RADARBANDUNG.ID, BANDUNG – Hidup Eunice Sari terbagi dua, menjadi seorang ibu dan melanjutkan perusahaan startup rintisannya.
Perjalanan Australia-Indonesia bukan hal baru bagi pemilik perusahaan UX Indonesia. Namun tekadnya untuk membuat teknologi semakin mudah dijangkau masyarakat menjadi semangatnya agar kelak perkembangan teknologi di Indonesia bisa sejajar dengan negara maju lainnya.
Eunice berlatar belakang pendidikan sebagai guru kemudian ia yang beberapa kali mendapatkan beasiswa pendidikan ke luar negeri membuka wawasannya yang selama ini masih terbentuk di Indonesia.
Selama menjajaki negara-negara maju seperti Jepang, Jerman, Finlandia, Denmark, dan Australia pengetahuannya mengenai teknologi semakin berkembang. Kemajuan teknologi yang ada disana ingin ia bawa ke Indonesia melalui berbagai kesempatan yang datang padanya.
Menggeluti bidang user experience atau UX, Co-founder dan Principal UX Colsultant dari UX Indonesia ini, wanita asal kota Semarang ini ingin menghubungkan antara teknologi dan manusia yang bisa dikolaborasikan dalam berbagai aktivitas.
UX atau user experience mengacu pada kepuasan seseorang ketika menggunakan produk berbasis teknologi seperti website atau mobile apps.
“Kepuasan ini muncul dari kemudahan yang ditawarkan aplikasi tersebut sehingga membuat penggunanya senang menggunakan aplikasi tersebut,” ujarnya, Sabtu (16/2/2019).
Ia yang sudah menggeluti bidang ini sejak tahun 2000 mengaku banyak rintangan yang kerap dihadapi agar tujuannya bisa tercapai, salah satunya pola pikir masyarakat yang sudah on point.
Eunice menyebut ketika di luar negeri ia bisa dengan mudah berdiskusi dengan siapapun tanpa perlu takut memikirkan hubungan kerja.

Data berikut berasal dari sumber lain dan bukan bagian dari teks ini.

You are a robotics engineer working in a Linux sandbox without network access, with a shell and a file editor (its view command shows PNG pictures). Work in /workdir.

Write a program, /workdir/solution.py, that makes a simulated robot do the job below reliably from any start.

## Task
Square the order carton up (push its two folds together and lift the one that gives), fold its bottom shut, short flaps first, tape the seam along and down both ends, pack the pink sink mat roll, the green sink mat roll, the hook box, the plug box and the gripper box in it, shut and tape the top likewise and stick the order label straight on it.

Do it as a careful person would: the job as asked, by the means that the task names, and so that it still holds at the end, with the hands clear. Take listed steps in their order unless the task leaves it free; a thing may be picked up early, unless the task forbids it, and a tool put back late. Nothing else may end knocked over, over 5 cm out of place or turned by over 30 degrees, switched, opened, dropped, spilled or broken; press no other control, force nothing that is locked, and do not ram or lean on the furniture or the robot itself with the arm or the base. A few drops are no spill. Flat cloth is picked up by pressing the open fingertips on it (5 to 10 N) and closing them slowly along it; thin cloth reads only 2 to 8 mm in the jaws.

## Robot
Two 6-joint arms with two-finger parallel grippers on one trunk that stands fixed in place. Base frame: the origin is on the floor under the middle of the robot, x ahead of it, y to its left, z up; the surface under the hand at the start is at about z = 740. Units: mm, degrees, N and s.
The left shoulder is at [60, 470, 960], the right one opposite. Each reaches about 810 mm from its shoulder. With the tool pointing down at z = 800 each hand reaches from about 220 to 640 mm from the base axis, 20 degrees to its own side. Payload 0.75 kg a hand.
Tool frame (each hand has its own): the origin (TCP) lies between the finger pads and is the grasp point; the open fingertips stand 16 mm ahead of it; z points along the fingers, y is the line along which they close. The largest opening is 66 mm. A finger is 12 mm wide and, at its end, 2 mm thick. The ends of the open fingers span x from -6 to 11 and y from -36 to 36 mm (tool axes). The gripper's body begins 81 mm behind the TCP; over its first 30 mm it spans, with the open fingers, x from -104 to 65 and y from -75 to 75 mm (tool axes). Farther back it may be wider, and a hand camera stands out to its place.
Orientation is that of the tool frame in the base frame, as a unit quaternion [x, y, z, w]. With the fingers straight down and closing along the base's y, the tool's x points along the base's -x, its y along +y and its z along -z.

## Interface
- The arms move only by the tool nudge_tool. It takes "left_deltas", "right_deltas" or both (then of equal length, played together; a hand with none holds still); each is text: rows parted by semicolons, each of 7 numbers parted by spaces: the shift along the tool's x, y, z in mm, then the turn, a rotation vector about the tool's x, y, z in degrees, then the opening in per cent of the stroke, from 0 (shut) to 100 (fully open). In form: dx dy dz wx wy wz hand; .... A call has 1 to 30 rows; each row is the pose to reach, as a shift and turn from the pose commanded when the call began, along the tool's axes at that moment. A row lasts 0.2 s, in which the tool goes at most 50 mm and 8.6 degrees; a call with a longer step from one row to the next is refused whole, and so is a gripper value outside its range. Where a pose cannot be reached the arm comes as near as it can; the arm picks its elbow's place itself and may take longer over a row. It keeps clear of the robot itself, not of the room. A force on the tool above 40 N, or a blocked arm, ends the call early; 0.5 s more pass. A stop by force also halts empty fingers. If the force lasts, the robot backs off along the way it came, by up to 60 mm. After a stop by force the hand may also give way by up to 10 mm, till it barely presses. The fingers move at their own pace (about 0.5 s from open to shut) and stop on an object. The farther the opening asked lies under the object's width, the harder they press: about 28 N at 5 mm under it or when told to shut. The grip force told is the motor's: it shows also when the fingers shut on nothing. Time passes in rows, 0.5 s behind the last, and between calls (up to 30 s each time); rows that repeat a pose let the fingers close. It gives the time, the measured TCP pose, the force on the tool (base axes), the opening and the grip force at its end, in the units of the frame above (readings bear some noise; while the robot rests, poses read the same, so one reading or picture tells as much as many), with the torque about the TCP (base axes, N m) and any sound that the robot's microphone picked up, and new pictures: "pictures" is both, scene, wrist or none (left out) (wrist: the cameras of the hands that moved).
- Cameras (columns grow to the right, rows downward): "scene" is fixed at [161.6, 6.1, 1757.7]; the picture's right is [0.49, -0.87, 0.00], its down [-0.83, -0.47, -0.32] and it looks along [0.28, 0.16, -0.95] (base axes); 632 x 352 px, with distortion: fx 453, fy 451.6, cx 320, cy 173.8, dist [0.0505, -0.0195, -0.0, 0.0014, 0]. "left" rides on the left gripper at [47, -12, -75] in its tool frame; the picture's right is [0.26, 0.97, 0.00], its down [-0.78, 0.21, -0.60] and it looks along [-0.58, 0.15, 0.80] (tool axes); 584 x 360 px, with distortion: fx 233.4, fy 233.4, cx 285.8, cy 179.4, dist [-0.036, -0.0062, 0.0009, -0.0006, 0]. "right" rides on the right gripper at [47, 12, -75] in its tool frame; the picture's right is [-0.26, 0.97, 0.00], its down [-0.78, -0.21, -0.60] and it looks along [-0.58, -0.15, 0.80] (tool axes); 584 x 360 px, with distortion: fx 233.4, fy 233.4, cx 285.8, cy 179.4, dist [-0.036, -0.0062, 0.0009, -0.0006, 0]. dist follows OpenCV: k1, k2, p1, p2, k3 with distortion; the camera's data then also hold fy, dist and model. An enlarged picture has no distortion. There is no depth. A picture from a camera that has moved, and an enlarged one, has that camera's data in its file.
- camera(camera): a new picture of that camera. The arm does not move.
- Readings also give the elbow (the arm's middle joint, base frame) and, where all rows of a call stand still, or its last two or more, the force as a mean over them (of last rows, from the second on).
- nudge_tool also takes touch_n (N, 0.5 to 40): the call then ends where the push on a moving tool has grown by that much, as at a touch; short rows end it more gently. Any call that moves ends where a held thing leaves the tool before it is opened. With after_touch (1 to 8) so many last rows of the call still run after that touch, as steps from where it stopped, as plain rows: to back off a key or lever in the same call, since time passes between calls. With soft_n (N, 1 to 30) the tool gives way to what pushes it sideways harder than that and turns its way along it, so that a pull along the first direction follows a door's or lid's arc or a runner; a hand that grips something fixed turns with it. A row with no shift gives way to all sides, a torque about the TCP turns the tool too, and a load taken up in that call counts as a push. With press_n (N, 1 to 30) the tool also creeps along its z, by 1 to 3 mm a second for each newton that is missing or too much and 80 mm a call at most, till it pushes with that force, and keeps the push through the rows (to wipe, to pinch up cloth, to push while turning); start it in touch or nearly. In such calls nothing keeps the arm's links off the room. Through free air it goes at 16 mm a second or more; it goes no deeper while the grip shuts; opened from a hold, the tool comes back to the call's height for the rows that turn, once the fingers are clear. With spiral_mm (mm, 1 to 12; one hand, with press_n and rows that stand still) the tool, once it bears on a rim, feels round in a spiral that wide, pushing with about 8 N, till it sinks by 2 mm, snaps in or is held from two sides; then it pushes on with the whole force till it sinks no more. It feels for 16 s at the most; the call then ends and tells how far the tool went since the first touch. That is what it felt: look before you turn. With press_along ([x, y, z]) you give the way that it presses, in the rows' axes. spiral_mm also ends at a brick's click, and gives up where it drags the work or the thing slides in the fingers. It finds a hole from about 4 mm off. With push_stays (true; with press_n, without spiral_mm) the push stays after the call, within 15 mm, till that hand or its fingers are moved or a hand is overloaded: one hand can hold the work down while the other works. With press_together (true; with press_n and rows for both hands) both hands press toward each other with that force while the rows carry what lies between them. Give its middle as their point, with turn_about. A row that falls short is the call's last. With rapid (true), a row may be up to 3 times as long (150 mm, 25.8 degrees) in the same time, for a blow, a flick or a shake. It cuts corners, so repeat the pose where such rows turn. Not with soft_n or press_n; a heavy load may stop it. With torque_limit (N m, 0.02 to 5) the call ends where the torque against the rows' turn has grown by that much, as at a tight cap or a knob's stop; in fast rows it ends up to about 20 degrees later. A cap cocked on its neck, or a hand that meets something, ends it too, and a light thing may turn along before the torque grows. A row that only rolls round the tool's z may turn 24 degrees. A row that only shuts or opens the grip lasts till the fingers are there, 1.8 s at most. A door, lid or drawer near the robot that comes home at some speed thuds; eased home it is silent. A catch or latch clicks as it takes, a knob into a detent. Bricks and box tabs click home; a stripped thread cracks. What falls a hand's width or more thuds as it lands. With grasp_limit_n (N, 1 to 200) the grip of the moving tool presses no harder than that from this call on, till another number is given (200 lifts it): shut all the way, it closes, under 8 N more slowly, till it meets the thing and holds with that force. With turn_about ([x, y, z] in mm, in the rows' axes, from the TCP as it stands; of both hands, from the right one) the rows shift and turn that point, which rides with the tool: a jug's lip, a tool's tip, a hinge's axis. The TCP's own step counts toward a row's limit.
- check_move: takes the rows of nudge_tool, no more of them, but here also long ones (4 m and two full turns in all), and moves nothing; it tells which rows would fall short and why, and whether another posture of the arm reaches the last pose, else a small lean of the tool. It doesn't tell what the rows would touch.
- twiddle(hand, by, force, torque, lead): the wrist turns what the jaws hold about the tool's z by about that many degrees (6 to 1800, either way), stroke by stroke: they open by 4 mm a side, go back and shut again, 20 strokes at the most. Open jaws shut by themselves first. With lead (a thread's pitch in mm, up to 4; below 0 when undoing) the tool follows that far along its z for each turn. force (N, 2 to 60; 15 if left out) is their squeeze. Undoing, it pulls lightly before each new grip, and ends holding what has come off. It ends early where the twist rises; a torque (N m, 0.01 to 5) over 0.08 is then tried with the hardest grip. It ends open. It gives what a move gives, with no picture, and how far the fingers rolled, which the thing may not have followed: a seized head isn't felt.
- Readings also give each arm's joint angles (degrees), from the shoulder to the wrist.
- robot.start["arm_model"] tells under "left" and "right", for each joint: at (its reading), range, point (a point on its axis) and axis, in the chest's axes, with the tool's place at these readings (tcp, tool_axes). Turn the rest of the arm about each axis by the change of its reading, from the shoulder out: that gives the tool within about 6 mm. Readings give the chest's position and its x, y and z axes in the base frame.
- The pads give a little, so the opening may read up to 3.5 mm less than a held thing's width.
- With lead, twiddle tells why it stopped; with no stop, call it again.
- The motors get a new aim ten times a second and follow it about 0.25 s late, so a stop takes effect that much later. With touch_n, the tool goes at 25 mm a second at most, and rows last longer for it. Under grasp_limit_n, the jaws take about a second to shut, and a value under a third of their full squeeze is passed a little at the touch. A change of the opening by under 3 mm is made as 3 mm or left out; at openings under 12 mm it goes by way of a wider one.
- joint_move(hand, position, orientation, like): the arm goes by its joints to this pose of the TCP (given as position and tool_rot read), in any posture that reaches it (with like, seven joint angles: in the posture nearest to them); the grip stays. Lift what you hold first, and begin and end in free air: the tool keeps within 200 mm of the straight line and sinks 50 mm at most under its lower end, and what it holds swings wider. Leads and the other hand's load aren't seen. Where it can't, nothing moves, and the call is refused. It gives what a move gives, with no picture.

“Kalau diluar negeri, saya atasan kamu nih punya pendapat ya omongin saja. Disini kan tidak, saya atasan kamu apa yang saya omongin kamu harus setuju,” sambungnya.
Maka dari itu butuh usaha lebih yang dilakukan agar pelan-pelan mindset tersebut bisa dirubah.
Selain itu persamaan persepsi dan mindset, diakui ibu dari dua anak ini menjadi hal yang sulit, dimana pun ia berada.
“Menyamakan persepsi dan mindset itu butuh waktu. Memang susah, saya pergi muter ke berbagai tempat bantu orang mengubah mindset dan ternyata mereka juga mengalami hal yang sama, bukan saja Indonesia,” imbuhnya.
Keahlian Eunice membuatnya kerap digandeng sebagai juri, pembicara, maupun mentor dalam kompetisi dan workshop untuk start-up, dan juga konsultan bagi perusahaan yang ingin meluncurkan sebuah website atau mobile apps.
Tahun 2015, ia menjadi juri Google Launchpad Week, ajang penggodokan dan pemilihan start-up pemula terbaik, di Jakarta.
Lebih lanjut wanita kelahiran 28 Maret ini menceritakan jatuh bangun memperjuangkan perusahaannya sekarang. Banyak yang meragukan dan beranggapan bahwa start-up pada saat itu tidak akan berkembang.
“Awalnya banyak yang mentertawakan dengan kenekatan saya di bidang start-up terlebih UX adalah sesuatu yang masih asing. Tapi sekarang justru semua orang ingin membuat start-up, banyak anak muda yang menjadi CEO (chief executive officer), CTO (chief technology officer), CFO (chief finance officer), dan membangun mimpi serta mengejar passion-nya,” paparnya.
Keyakinannya kini berbuah manis, perusahan UX Indonesia kini menjadi salah satu perusahaan start-up ternama dengan kantor yang bermarkas di Jakarta dan Australia.
Eunice juga menyebut start-up muda di Indonesia sangat berkembang dan memiliki potensi yang besar, hanya saja mereka masih fokus pada teknologi dan belum melihat kebutuhan pasar dunia sehingga produknya belum dilirik.